Adoption parties – or activity days, as the British Association for Adoption and Fostering (BAAF) prefers to call them – have been going just shy of two years in the UK and the idea is simple. Invite a bunch of kids who, for various reasons (they may be in sibling groups, have disabilities, be a bit older etc), have been hard to place. Then invite a bunch of approved adopters. Set up activities that get them doing entertaining stuff together (even the bouncy castle was chosen because adults could get on, too) and hope the adopters feel a connection and wind up adopting one of the kids, of whom there are 4,000 currently awaiting adoption in the UK.
So far, they've been a hit, with 20 per cent of children adopted as a result, roughly double the rate expected by the more traditional means of matching, which usually involve social workers matching children with adults who have never met them, using paper profiles. Crucial to their success is that there's no secrecy. Indeed, the children know it's an opportunity to meet families who want to adopt and to meet other children who need a new family, but that it might not lead to their finding a family.
"All we need now is a barbecue and a beer," jokes one adopter nervously, as he looks up at the unexpected blue sky (rain had been forecast) and then down at a handful of kids running around with the pirate swords they have just made.
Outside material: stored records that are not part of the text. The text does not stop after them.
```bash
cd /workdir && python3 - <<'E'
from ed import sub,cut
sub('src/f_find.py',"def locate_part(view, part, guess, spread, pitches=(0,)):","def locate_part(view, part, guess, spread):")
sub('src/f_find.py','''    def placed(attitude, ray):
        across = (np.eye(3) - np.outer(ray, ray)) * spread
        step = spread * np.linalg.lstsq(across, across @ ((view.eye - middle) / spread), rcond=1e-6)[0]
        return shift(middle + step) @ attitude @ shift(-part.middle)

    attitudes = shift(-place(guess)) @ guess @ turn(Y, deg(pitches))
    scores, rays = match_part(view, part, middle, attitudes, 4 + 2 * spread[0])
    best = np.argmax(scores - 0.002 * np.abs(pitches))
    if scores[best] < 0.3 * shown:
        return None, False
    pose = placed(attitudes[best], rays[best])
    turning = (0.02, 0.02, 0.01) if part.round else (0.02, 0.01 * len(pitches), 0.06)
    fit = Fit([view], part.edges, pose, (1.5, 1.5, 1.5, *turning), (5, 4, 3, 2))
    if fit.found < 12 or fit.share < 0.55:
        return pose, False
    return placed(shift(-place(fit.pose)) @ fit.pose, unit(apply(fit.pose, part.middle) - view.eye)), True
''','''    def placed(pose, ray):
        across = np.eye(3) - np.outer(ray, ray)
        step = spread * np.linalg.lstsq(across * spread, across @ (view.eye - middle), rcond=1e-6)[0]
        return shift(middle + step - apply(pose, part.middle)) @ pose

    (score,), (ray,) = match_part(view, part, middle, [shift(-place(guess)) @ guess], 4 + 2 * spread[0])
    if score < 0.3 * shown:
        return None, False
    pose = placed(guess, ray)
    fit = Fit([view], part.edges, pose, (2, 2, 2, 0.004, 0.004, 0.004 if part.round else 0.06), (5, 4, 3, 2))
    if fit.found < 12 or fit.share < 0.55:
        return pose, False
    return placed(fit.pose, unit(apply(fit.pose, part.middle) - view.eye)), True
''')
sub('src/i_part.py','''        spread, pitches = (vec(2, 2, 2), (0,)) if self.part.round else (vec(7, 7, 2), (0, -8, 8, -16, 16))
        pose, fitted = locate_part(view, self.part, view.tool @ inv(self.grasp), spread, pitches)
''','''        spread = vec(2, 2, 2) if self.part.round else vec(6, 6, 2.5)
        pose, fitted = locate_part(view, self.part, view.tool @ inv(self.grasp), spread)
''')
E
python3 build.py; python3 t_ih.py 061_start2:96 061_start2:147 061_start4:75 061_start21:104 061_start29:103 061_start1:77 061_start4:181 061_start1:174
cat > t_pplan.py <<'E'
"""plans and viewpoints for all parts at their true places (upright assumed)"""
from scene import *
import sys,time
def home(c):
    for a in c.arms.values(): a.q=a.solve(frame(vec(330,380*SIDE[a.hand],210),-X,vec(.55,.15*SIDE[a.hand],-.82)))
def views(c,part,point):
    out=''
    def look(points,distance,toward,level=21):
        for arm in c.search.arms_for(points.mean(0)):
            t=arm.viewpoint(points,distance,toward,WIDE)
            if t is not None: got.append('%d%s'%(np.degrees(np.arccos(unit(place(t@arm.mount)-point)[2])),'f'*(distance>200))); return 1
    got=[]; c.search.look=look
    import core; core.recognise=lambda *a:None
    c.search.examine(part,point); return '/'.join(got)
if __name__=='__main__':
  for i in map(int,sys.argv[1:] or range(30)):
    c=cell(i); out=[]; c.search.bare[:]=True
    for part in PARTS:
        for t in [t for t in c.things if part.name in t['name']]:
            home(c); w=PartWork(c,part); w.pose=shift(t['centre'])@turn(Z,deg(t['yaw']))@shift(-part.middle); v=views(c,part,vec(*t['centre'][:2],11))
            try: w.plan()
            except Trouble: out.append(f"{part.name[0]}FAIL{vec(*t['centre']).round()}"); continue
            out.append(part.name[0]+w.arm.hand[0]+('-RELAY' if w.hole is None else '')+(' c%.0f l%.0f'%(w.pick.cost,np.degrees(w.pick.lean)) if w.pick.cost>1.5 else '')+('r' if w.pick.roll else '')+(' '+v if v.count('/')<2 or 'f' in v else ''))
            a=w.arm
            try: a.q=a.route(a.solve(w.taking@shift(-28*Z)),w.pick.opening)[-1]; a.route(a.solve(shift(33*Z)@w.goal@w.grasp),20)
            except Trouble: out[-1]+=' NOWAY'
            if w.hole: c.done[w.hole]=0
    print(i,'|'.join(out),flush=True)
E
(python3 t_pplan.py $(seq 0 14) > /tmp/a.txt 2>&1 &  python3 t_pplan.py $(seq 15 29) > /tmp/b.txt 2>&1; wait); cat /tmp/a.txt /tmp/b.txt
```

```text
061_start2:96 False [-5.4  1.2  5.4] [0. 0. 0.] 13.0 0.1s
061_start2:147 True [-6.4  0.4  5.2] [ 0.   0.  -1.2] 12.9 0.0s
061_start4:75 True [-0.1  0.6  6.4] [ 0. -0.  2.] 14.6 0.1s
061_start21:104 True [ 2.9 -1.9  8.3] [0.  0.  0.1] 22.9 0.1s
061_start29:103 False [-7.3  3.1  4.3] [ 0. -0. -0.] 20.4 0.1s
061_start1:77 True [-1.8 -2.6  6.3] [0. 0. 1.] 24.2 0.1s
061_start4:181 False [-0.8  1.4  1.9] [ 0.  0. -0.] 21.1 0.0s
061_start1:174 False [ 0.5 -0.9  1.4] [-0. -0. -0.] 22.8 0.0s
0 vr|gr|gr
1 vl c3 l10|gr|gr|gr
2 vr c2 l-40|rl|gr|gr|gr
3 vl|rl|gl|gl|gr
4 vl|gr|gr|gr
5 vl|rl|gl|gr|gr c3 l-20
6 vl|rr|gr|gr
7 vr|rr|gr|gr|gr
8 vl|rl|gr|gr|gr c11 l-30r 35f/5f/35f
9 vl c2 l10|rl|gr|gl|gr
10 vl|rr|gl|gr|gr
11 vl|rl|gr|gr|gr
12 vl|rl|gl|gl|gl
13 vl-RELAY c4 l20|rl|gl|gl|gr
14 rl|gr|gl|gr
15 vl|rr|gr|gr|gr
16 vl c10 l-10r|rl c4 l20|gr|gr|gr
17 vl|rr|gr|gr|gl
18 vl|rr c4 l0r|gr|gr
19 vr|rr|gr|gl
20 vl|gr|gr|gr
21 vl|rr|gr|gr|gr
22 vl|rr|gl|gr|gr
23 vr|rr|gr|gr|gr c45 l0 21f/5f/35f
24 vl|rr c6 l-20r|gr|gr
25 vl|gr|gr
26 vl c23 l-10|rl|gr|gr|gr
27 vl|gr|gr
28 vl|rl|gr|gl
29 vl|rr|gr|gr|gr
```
Truth is, I could do with a drink, too, for there are times when it feels overwhelming to see so many children who might never get the one thing most of us take for granted – a family.
At least there's the "quiet room". This designated classroom is set aside for adopters to take a breather if it all gets too emotional, as well as to look through the booklet of profiles of children they take a shine to or to talk to a social worker to learn a bit more about them.
For the most part, though, it's the excitement and magic of the day that rubs off on everyone, including me. "This little 'un has been up since 6am asking when it starts," says one foster carer, laughing, as she watches him run round ecstatically in circles.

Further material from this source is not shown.